I’m surprised it’s actually full-grown. There’s no way! The dog could easily be he
ld in one palm.
“Dammit,” Jackie mutters, rifling around the bag. The small dog is sitting there with ease, completely fine with Jackie’s poking about. “Bella’s getting into my cigarettes.” Jackie tousles the fur on top of the small dog’s head. “No, no, Bella,” she scolds in a very even-keeled voice.
“What is it?” Lara asks, raising an inquisitive eyebrow.
“It’s a Teacup Yorkie,” Jackie says. “Cute, huh?”
Cute? It’s the most precious little Teacup Yorkie (and the only one, actually) I’ve ever seen,
“Adorable!” Robin says. She makes a motion to retrieve the fragile-looking dog from the bag, but Jenna sidles up again.
“Uhh, please,” Jenna shakes out. “Really. Store policy and all.”
Jackie tucks Bella back into the bag and says, “A gift from Andrew.” She sets her pack of cigarettes in her lap and arranges the bag so Bella can’t leap out.
“Is it all right for her to be in there?” I ask. “I mean, that’s a handbag, Jack.”
“Yeah, Bella’s got her blankie in there and everything.” Jackie’s expression becomes deadpan. “She’s super tiny, anyhow. How much room could she need?”
I give a “that’s true” face, and Jackie says, “It’s only her temporary carrier until the new one I ordered comes in. Did you know Louis makes a to-die-for dog carrier?”
“What doesn’t Louis make?” Robin says dismissively.
“That’s an interesting gift-choice…” Lara says. “Did you even want a dog?”
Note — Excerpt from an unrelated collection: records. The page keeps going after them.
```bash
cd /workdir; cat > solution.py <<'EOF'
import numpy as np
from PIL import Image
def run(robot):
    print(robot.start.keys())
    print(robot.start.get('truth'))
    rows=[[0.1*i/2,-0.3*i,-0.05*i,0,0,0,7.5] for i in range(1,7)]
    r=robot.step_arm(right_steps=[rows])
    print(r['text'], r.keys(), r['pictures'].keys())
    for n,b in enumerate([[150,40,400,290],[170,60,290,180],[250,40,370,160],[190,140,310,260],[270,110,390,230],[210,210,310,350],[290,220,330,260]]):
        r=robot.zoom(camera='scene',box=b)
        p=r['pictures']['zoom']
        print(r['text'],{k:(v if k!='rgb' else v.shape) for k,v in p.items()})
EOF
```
Jackie laughs as I turn back to Jenna, just after I take one quick look at myself in the tri-fold mirror and let Emily snap another photograph. “The gown. I’ll take it,” I tell Jenna in a low voice, as Jackie proceeds to tell the story about how she became a dog owner.
“So it’s like some kind of ‘fill the void’ gift?” Emily asks, perplexed. “Are you that lonely, Jack, that you need a pooch?”